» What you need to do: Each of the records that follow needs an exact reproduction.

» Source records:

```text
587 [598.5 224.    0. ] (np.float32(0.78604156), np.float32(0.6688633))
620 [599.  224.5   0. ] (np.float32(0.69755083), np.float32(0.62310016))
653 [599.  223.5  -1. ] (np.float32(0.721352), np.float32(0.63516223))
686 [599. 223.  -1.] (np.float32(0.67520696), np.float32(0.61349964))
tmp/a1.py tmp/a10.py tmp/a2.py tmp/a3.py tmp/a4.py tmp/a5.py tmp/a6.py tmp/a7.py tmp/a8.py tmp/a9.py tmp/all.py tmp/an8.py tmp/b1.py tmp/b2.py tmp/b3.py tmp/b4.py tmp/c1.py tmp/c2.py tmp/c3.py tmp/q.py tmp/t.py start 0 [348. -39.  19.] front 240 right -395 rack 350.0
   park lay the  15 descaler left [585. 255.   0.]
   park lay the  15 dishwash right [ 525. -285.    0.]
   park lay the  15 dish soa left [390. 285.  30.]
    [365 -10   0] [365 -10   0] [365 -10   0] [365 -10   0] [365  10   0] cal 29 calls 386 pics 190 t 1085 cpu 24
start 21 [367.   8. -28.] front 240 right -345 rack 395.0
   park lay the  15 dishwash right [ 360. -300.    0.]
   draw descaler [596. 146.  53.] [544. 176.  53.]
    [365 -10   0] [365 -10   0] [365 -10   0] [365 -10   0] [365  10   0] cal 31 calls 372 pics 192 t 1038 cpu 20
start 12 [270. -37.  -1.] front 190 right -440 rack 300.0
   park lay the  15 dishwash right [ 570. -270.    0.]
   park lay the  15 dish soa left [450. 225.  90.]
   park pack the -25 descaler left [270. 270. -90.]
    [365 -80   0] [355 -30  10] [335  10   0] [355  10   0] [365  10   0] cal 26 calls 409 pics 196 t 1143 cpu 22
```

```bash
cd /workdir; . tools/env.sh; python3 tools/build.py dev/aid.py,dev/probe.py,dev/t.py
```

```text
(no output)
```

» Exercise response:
```text
587 [598.5 224.    0. ] (np.float32(0.78604156), np.float32(0.6688633))
620 [599.  224.5   0. ] (np.float32(0.69755083), np.float32(0.62310016))
653 [599.  223.5  -1. ] (np.float32(0.721352), np.float32(0.63516223))
686 [599. 223.  -1.] (np.float32(0.67520696), np.float32(0.61349964))
tmp/a1.py tmp/a10.py tmp/a2.py tmp/a3.py tmp/a4.py tmp/a5.py tmp/a6.py tmp/a7.py tmp/a8.py tmp/a9.py tmp/all.py tmp/an8.py tmp/b1.py tmp/b2.py tmp/b3.py tmp/b4.py tmp/c1.py tmp/c2.py tmp/c3.py tmp/q.py tmp/t.py start 0 [348. -39.  19.] front 240 right -395 rack 350.0
   park lay the  15 descaler left [585. 255.   0.]
   park lay the  15 dishwash right [ 525. -285.    0.]
   park lay the  15 dish soa left [390. 285.  30.]
    [365 -10   0] [365 -10   0] [365 -10   0] [365 -10   0] [365  10   0] cal 29 calls 386 pics 190 t 1085 cpu 24
start 21 [367.   8. -28.] front 240 right -345 rack 395.0
   park lay the  15 dishwash right [ 360. -300.    0.]
   draw descaler [596. 146.  53.] [544. 176.  53.]
    [365 -10   0] [365 -10   0] [365 -10   0] [365 -10   0] [365  10   0] cal 31 calls 372 pics 192 t 1038 cpu 20
start 12 [270. -37.  -1.] front 190 right -440 rack 300.0
   park lay the  15 dishwash right [ 570. -270.    0.]
   park lay the  15 dish soa left [450. 225.  90.]
   park pack the -25 descaler left [270. 270. -90.]
    [365 -80   0] [355 -30  10] [335  10   0] [355  10   0] [365  10   0] cal 26 calls 409 pics 196 t 1143 cpu 22
```

```bash
cd /workdir; . tools/env.sh; python3 tools/build.py dev/aid.py,dev/probe.py,dev/t.py
```

```text
(no output)
```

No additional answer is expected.